In those with atelectasis by the aforementioned, retrospective, clinical criteria, the average attenuation was 119 HU in the non-aerated lung regions of interest. In comparison, the average attenuation of non-aerated lung regions in those diagnosed with pneumonia was 62. The difference [119 versus 62] was statistically significant and confirmed the common teaching that atelectasis is brighter than consolidation.
The authors then went on to find helpful diagnostic cutoff values and found that < 92 HU predicted a 97% sensitivity and 85% specificity for pneumonia; that is, a 3% false negative rate and a 15% false positive rate for the diagnosis of pneumonia. The ‘optimal’ HU value for the diagnosis of pneumonia was < 85 HU which predicted a 90% sensitivity [i.e. 10% false negative rate] and 92% specificity [i.e. 8% false positive rate].
Thoughts
Studies like this make me smile, because they are simple, intuitive and clinically meaningful. I file them away with other studies that I wish that I had conceived. There are certainly reasons to pause here, however. Notably, there is some problem with their clinical prediction model for pneumonia in that the criteria are mechanistically linked. For example, ‘pneumonia as a discharge diagnosis’ is worth one point but it is clinically-uncommon having pneumonia as a discharge diagnosis without receiving at least a dose of antibiotics [it is important to highlight here that the authors make no distinction between bacterial and viral pneumonia or, conversely, causes of high attenuation that are not atelectasis]. In totality, however, their scoring system for pneumonia follows what most clinicians use inherently, so there is external validity here. It also falls in line with other clinical prediction scores utilized for pneumonia.

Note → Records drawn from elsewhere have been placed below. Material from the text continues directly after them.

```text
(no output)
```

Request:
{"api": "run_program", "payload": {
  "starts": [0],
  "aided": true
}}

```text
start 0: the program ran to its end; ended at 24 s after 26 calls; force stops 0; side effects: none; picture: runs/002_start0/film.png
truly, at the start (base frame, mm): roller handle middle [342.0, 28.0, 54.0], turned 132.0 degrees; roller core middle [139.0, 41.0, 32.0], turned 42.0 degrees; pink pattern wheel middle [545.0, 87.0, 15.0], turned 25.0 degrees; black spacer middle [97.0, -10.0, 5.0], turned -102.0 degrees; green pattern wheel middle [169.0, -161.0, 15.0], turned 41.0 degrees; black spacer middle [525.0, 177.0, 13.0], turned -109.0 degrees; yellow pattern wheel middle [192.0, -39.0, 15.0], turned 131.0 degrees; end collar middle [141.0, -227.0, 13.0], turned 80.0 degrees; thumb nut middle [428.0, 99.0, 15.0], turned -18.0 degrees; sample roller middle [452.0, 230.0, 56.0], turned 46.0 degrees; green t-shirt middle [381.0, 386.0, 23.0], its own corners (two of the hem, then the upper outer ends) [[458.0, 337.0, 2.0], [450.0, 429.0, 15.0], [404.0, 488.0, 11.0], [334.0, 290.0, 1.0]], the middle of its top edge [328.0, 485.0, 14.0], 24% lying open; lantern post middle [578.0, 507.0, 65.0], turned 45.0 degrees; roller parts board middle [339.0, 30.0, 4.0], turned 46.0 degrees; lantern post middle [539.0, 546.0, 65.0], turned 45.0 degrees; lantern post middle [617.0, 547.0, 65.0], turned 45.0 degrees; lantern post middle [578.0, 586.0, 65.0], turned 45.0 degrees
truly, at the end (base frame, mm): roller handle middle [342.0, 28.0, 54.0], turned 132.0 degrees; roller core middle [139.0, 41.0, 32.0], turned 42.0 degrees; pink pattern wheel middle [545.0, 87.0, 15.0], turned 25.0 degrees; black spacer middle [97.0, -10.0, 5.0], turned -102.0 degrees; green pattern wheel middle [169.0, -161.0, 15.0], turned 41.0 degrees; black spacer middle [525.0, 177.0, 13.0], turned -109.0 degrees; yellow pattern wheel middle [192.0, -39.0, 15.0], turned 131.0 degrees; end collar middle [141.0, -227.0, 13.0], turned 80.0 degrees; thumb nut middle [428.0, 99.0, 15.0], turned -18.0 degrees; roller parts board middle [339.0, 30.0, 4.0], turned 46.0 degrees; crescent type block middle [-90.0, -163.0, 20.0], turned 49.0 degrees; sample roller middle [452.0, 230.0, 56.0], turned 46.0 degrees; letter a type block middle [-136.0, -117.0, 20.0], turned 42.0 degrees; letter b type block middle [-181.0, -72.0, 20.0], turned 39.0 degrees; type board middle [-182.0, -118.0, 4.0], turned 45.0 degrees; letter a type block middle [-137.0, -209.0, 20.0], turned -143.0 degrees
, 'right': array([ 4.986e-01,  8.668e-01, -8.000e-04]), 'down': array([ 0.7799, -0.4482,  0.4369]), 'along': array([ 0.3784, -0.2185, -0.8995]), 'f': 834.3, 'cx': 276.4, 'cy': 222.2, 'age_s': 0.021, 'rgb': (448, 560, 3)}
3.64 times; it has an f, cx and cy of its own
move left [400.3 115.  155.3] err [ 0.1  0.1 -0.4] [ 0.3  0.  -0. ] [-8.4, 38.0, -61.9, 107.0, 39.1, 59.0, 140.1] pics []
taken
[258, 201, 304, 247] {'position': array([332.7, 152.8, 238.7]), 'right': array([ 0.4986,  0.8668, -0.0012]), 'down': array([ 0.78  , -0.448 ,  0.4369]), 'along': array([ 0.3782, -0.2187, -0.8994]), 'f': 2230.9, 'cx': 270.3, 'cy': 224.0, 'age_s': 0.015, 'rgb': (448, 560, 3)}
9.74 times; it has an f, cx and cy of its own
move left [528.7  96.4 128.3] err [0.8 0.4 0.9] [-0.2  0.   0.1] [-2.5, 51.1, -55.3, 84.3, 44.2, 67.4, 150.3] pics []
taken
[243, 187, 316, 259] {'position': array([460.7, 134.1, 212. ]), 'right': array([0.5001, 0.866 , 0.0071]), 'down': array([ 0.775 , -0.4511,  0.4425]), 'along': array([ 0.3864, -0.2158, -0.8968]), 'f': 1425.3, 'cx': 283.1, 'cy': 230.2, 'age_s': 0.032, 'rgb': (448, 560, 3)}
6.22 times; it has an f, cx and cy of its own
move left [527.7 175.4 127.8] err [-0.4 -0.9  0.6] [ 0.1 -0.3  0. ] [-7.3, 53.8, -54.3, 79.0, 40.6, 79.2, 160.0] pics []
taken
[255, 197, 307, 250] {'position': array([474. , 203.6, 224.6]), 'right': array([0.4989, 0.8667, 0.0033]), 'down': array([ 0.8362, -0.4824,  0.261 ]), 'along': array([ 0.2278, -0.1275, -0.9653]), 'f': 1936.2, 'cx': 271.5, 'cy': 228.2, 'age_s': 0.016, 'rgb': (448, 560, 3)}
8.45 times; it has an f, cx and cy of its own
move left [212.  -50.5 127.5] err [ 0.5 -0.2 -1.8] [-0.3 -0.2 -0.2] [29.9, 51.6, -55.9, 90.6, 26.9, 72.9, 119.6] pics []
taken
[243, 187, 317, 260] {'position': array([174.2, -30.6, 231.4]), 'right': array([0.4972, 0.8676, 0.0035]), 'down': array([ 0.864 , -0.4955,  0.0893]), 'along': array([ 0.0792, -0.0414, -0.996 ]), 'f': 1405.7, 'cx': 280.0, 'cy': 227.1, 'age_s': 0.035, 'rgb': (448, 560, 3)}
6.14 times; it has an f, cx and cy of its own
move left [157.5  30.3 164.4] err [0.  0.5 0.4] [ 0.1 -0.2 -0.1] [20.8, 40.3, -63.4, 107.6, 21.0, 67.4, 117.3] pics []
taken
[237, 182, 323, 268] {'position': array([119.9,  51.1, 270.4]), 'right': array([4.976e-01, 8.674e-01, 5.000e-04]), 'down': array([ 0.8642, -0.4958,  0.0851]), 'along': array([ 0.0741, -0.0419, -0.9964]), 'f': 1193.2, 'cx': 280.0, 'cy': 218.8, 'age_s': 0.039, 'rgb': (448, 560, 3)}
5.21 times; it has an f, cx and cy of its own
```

The authors astutely bring to our attention that the timing of contrast and attenuation of the ascending aorta and main pulmonary artery should be similar when comparing this study to others or to one’s patient. Further, changing the peak kilovolt setting will alter the HU threshold between patients.
I also appreciate how the authors predict clinical settings in which using different HU diagnostic cutoffs may be more pertinent. For example, they mention that when the diagnosis of pneumonia cannot be missed, the higher HU [92] should be utilized – such patients may be those in the ED who are to be discharged without follow up, or those who are immunocompromised. In patients where clinical follow up is close, or cross-sectional in time [e.g. those being admitted], the lower HU threshold could be utilized.
While these cutoffs are useful, and putatively codify and objectify experience and/or anecdotal approaches to differentiating consolidation from atelectasis on the chest CT, like every other diagnostic test, these cutoffs must be nested within clinical context. I am imaging a patient with an imperceptible airway narrowing causing lower lobe atelectasis and post-obstructive pneumonia. Here, there may be very high HU from a predominant atelectatic event, yet with abrupt onset fevers, chills, productive sputum and leukocytosis, the patient’s radiographic findings mustn’t be held as sacrosanct.